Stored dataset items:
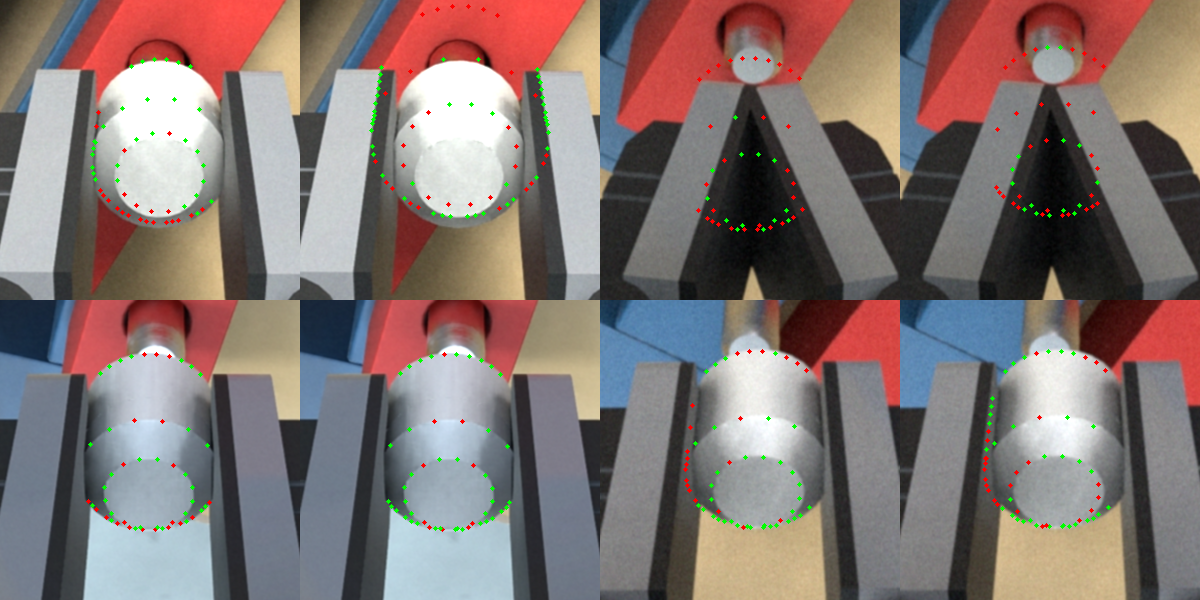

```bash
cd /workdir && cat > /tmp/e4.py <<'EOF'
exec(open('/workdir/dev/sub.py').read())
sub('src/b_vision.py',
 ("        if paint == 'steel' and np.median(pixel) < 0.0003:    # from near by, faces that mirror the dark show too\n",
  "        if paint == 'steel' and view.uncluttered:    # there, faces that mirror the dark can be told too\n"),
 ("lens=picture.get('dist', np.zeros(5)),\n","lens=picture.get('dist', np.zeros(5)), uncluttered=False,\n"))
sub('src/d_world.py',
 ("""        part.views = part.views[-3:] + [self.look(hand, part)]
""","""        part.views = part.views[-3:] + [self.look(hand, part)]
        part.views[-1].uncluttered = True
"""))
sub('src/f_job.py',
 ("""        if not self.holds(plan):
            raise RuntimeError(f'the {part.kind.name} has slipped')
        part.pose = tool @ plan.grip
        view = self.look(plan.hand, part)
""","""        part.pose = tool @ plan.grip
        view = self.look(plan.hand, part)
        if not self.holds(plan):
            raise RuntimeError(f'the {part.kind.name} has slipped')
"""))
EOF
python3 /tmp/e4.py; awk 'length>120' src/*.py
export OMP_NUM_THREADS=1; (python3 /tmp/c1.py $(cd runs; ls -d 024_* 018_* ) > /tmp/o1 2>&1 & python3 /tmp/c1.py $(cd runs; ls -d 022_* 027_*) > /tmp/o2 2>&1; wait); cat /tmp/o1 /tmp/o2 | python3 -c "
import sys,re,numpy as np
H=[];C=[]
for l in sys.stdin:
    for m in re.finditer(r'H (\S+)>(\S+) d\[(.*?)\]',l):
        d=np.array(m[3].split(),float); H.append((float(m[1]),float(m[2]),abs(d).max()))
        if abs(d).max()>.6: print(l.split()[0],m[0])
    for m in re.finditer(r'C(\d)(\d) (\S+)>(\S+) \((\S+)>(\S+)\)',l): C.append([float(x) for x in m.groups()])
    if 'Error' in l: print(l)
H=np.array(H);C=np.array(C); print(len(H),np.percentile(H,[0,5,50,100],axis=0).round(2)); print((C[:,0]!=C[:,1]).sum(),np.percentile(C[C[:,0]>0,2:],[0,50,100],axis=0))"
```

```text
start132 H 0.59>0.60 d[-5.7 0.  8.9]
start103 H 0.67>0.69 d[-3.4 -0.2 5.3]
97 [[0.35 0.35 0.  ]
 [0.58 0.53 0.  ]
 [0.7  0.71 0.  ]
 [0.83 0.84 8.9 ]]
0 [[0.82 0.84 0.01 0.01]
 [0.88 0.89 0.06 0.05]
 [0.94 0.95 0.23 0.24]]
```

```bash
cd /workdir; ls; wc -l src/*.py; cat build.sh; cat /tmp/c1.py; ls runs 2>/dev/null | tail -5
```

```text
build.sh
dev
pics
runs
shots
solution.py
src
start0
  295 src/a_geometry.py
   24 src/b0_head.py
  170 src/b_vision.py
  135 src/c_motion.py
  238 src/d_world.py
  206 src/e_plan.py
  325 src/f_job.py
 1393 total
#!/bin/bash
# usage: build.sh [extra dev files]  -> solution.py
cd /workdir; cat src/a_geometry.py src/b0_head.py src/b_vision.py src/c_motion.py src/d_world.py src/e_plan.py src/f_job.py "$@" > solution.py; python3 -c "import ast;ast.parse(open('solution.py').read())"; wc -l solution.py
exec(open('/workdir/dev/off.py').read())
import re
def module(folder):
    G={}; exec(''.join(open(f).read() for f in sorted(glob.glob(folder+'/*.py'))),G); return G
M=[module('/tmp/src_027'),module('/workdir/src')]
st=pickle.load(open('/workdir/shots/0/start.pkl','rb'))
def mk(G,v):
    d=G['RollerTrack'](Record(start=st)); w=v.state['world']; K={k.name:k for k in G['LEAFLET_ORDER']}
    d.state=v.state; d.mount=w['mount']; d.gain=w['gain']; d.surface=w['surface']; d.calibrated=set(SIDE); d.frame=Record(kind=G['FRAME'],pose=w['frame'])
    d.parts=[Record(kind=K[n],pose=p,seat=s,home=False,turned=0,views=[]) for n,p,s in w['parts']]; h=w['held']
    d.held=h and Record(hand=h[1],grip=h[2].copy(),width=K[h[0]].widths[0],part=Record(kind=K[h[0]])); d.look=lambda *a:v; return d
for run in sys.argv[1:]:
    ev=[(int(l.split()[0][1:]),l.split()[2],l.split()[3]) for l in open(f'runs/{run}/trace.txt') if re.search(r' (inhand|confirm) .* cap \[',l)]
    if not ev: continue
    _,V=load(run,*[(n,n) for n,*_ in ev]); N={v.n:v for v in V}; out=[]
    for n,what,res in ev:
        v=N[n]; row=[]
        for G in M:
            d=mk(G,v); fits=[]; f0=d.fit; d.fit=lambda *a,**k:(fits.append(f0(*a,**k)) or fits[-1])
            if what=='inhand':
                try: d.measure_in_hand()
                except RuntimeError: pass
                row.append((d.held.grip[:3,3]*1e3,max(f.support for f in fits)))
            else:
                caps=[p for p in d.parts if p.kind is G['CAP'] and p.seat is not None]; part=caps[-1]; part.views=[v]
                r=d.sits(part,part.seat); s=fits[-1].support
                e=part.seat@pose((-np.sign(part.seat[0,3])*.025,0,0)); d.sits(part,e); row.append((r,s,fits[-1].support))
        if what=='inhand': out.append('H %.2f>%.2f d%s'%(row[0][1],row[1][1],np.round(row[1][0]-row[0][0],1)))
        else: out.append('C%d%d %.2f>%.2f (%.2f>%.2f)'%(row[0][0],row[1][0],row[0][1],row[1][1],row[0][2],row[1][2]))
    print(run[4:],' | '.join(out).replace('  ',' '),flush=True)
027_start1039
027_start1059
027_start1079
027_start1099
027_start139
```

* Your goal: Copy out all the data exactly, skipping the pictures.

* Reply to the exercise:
```bash
cd /workdir && cat > /tmp/e4.py <<'EOF'
exec(open('/workdir/dev/sub.py').read())
sub('src/b_vision.py',
 ("        if paint == 'steel' and np.median(pixel) < 0.0003:    # from near by, faces that mirror the dark show too\n",
  "        if paint == 'steel' and view.uncluttered:    # there, faces that mirror the dark can be told too\n"),
 ("lens=picture.get('dist', np.zeros(5)),\n","lens=picture.get('dist', np.zeros(5)), uncluttered=False,\n"))
sub('src/d_world.py',
 ("""        part.views = part.views[-3:] + [self.look(hand, part)]
""","""        part.views = part.views[-3:] + [self.look(hand, part)]
        part.views[-1].uncluttered = True
"""))
sub('src/f_job.py',
 ("""        if not self.holds(plan):
            raise RuntimeError(f'the {part.kind.name} has slipped')
        part.pose = tool @ plan.grip
        view = self.look(plan.hand, part)
""","""        part.pose = tool @ plan.grip
        view = self.look(plan.hand, part)
        if not self.holds(plan):
            raise RuntimeError(f'the {part.kind.name} has slipped')
"""))
EOF
python3 /tmp/e4.py; awk 'length>120' src/*.py
export OMP_NUM_THREADS=1; (python3 /tmp/c1.py $(cd runs; ls -d 024_* 018_* ) > /tmp/o1 2>&1 & python3 /tmp/c1.py $(cd runs; ls -d 022_* 027_*) > /tmp/o2 2>&1; wait); cat /tmp/o1 /tmp/o2 | python3 -c "
import sys,re,numpy as np
H=[];C=[]
for l in sys.stdin:
    for m in re.finditer(r'H (\S+)>(\S+) d\[(.*?)\]',l):
        d=np.array(m[3].split(),float); H.append((float(m[1]),float(m[2]),abs(d).max()))
        if abs(d).max()>.6: print(l.split()[0],m[0])
    for m in re.finditer(r'C(\d)(\d) (\S+)>(\S+) \((\S+)>(\S+)\)',l): C.append([float(x) for x in m.groups()])
    if 'Error' in l: print(l)
H=np.array(H);C=np.array(C); print(len(H),np.percentile(H,[0,5,50,100],axis=0).round(2)); print((C[:,0]!=C[:,1]).sum(),np.percentile(C[C[:,0]>0,2:],[0,50,100],axis=0))"
```

```text
start132 H 0.59>0.60 d[-5.7 0.  8.9]
start103 H 0.67>0.69 d[-3.4 -0.2 5.3]
97 [[0.35 0.35 0.  ]
 [0.58 0.53 0.  ]
 [0.7  0.71 0.  ]
 [0.83 0.84 8.9 ]]
0 [[0.82 0.84 0.01 0.01]
 [0.88 0.89 0.06 0.05]
 [0.94 0.95 0.23 0.24]]
```

```bash
cd /workdir; ls; wc -l src/*.py; cat build.sh; cat /tmp/c1.py; ls runs 2>/dev/null | tail -5
```

```text
build.sh
dev
pics
runs
shots
solution.py
src
start0
  295 src/a_geometry.py
   24 src/b0_head.py
  170 src/b_vision.py
  135 src/c_motion.py
  238 src/d_world.py
  206 src/e_plan.py
  325 src/f_job.py
 1393 total
#!/bin/bash
# usage: build.sh [extra dev files]  -> solution.py
cd /workdir; cat src/a_geometry.py src/b0_head.py src/b_vision.py src/c_motion.py src/d_world.py src/e_plan.py src/f_job.py "$@" > solution.py; python3 -c "import ast;ast.parse(open('solution.py').read())"; wc -l solution.py
exec(open('/workdir/dev/off.py').read())
import re
def module(folder):
    G={}; exec(''.join(open(f).read() for f in sorted(glob.glob(folder+'/*.py'))),G); return G
M=[module('/tmp/src_027'),module('/workdir/src')]
st=pickle.load(open('/workdir/shots/0/start.pkl','rb'))
def mk(G,v):
    d=G['RollerTrack'](Record(start=st)); w=v.state['world']; K={k.name:k for k in G['LEAFLET_ORDER']}
    d.state=v.state; d.mount=w['mount']; d.gain=w['gain']; d.surface=w['surface']; d.calibrated=set(SIDE); d.frame=Record(kind=G['FRAME'],pose=w['frame'])
    d.parts=[Record(kind=K[n],pose=p,seat=s,home=False,turned=0,views=[]) for n,p,s in w['parts']]; h=w['held']
    d.held=h and Record(hand=h[1],grip=h[2].copy(),width=K[h[0]].widths[0],part=Record(kind=K[h[0]])); d.look=lambda *a:v; return d
for run in sys.argv[1:]:
    ev=[(int(l.split()[0][1:]),l.split()[2],l.split()[3]) for l in open(f'runs/{run}/trace.txt') if re.search(r' (inhand|confirm) .* cap \[',l)]
    if not ev: continue
    _,V=load(run,*[(n,n) for n,*_ in ev]); N={v.n:v for v in V}; out=[]
    for n,what,res in ev:
        v=N[n]; row=[]
        for G in M:
            d=mk(G,v); fits=[]; f0=d.fit; d.fit=lambda *a,**k:(fits.append(f0(*a,**k)) or fits[-1])
            if what=='inhand':
                try: d.measure_in_hand()
                except RuntimeError: pass
                row.append((d.held.grip[:3,3]*1e3,max(f.support for f in fits)))
            else:
                caps=[p for p in d.parts if p.kind is G['CAP'] and p.seat is not None]; part=caps[-1]; part.views=[v]
                r=d.sits(part,part.seat); s=fits[-1].support
                e=part.seat@pose((-np.sign(part.seat[0,3])*.025,0,0)); d.sits(part,e); row.append((r,s,fits[-1].support))
        if what=='inhand': out.append('H %.2f>%.2f d%s'%(row[0][1],row[1][1],np.round(row[1][0]-row[0][0],1)))
        else: out.append('C%d%d %.2f>%.2f (%.2f>%.2f)'%(row[0][0],row[1][0],row[0][1],row[1][1],row[0][2],row[1][2]))
    print(run[4:],' | '.join(out).replace('  ',' '),flush=True)
027_start1039
027_start1059
027_start1079
027_start1099
027_start139
```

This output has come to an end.